Confidence is a crucial element of athletic performance. Athletes who doubt their abilities or fear the ramifications of failure may perform at a much lower level than their physical talent would normally dictate.
Conversely, athletes who feel more secure in their abilities and have a positive way to deal with failures can play at a much higher level than their physical talent alone would suggest they are capable of.
Seems like a simple enough concept, right? Positive emotions and low anxiety equal higher performance; negativity and high anxiety equal lower performance.
But where does that positive mind-set and confidence come from when the results of your efforts are consistently negative?

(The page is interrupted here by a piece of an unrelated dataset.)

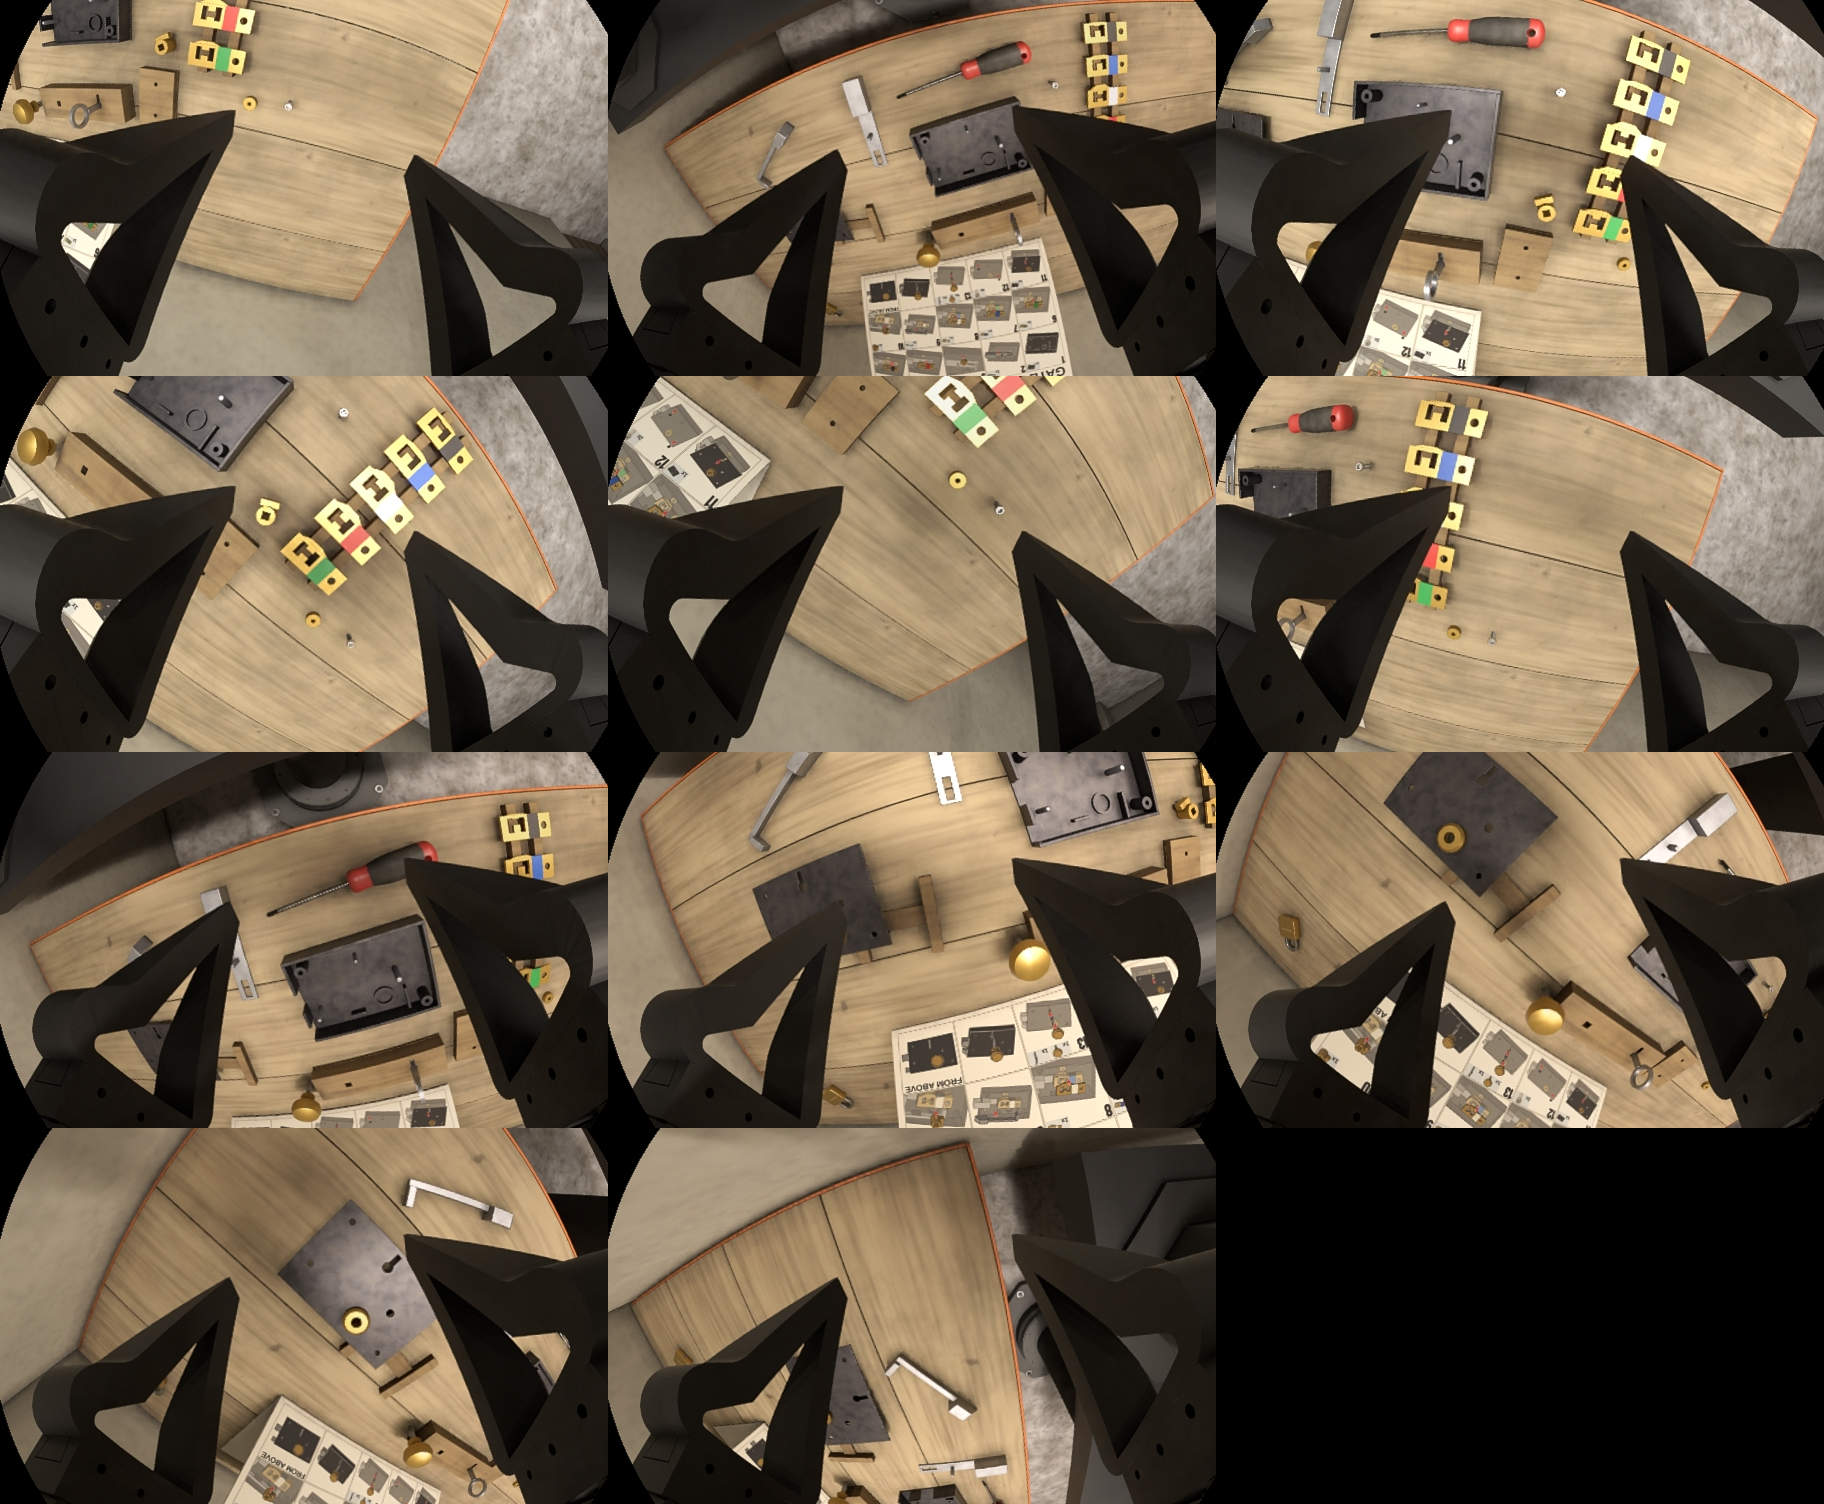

The ability to reach that mind-set is an elusive trait known in sport as “mental toughness,” the ability to compartmentalize or put aside setbacks or negative results and still perform at an optimum level.
The men’s basketball team, with a roster made up primarily of freshmen and sophomores, is still developing that quality, says Oregon head coach Ernie Kent. This season’s freshman class is among the highest-rated recruiting classes in Kent’s 10-year tenure as head coach at Oregon. That high rating comes from the success these players have already achieved at the high school and AAU levels.
It is precisely that success that makes Kent believe the lessons of a winless round of conference play, while obviously not desirable, can be an important formative experience for his young team.
“They’re really not mentally tough yet, because everything has been so easy for them. They’ve been the best players on the best teams and everybody was patting them on the back,” he said. “Now let’s see how tough you really are. Let’s go through some adversity.”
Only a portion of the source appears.